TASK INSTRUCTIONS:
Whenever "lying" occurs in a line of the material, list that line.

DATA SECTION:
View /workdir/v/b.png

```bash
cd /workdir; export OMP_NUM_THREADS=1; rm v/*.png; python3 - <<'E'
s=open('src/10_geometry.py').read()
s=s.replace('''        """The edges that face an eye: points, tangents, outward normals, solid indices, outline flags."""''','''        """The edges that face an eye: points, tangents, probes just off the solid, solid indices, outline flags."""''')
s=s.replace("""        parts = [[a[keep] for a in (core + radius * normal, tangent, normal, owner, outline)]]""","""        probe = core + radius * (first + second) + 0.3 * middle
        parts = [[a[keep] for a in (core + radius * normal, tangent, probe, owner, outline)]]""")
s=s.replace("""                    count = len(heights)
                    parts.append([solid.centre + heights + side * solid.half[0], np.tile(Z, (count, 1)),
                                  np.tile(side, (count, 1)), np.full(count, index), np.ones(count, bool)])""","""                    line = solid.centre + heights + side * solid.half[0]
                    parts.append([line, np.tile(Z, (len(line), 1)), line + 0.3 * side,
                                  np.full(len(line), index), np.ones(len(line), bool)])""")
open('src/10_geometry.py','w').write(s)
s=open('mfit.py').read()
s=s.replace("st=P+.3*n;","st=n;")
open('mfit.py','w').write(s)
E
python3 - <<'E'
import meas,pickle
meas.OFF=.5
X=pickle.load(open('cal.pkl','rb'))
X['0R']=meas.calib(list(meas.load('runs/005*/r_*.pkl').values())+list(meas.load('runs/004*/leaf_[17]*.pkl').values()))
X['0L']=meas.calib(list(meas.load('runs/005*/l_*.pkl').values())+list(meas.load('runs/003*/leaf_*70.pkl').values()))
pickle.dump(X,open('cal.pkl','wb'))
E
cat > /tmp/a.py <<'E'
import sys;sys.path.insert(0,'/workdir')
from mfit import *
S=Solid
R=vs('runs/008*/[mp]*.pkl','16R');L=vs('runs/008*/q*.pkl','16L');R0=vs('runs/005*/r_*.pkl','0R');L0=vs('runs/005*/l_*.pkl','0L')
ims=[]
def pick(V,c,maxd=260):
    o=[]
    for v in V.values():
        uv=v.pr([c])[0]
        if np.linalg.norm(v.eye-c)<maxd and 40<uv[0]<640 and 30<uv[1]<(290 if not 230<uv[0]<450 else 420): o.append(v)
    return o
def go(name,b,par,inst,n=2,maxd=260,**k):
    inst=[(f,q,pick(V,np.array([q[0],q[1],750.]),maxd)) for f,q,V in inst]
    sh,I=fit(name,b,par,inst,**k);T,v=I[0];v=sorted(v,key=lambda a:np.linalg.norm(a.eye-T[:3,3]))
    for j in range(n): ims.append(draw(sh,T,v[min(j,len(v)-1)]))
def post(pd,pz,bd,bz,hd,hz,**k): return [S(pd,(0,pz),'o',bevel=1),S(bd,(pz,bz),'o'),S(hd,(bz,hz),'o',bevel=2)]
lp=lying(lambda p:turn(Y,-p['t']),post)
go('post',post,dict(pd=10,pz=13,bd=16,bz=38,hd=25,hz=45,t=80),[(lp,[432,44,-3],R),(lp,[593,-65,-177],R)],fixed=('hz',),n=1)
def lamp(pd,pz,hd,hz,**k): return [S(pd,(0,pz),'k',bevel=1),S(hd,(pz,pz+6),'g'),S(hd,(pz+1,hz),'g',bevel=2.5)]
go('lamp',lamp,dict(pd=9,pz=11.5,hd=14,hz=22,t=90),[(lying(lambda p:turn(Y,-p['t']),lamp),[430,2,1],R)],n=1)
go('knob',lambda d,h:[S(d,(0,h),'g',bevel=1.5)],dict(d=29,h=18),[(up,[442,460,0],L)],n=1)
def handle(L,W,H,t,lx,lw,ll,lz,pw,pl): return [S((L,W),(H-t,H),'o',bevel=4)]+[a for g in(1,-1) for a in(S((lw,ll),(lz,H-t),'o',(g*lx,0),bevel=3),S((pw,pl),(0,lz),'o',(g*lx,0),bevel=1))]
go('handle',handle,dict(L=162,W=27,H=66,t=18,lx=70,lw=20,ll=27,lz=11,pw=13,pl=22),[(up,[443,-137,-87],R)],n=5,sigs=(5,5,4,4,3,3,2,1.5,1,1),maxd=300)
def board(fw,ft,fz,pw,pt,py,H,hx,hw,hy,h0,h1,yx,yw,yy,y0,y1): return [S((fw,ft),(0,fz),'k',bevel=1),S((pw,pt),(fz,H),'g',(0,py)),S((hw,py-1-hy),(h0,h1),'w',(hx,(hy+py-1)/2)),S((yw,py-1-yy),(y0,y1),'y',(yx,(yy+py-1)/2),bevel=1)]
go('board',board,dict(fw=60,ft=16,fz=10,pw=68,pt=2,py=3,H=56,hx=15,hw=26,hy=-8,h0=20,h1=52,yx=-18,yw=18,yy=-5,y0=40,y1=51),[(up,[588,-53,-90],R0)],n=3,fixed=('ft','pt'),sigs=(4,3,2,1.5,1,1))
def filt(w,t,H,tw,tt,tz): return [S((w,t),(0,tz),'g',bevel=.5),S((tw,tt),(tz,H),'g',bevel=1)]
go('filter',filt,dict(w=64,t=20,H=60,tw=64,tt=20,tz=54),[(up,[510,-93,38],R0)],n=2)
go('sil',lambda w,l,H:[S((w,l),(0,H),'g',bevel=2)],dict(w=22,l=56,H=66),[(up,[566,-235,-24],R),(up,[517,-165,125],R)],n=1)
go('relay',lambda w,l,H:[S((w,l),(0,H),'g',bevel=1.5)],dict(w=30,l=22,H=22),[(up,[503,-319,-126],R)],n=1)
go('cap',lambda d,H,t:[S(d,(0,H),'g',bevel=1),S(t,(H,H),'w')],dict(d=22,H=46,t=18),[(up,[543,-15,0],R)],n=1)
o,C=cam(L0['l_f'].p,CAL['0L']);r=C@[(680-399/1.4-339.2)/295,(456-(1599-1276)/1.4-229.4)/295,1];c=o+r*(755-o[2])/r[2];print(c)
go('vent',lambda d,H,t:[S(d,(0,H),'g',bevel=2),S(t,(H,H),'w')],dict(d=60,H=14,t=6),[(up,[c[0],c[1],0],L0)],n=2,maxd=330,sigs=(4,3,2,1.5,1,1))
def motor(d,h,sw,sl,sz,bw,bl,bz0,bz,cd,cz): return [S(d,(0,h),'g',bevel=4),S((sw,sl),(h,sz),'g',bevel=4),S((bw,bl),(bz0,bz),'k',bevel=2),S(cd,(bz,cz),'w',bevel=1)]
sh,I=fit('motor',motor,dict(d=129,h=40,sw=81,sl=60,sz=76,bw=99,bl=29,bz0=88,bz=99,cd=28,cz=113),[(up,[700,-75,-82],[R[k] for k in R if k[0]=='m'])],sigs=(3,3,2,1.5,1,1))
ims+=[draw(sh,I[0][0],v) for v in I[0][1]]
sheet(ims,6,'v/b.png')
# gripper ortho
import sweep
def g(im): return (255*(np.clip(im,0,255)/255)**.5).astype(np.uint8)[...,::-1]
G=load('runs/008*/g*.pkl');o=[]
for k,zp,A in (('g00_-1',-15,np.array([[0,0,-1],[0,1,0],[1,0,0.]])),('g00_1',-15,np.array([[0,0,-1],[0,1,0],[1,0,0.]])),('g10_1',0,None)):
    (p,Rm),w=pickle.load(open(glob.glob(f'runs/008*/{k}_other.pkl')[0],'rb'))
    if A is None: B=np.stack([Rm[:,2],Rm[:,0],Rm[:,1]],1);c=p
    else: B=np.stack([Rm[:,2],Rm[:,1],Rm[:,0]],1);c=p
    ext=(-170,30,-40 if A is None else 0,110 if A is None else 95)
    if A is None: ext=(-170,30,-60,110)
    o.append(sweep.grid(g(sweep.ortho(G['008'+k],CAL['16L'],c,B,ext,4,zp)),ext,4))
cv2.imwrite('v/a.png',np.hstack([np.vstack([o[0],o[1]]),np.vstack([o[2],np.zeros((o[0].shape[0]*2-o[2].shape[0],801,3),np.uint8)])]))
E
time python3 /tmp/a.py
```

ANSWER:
lp=lying(lambda p:turn(Y,-p['t']),post)
go('lamp',lamp,dict(pd=9,pz=11.5,hd=14,hz=22,t=90),[(lying(lambda p:turn(Y,-p['t']),lamp),[430,2,1],R)],n=1)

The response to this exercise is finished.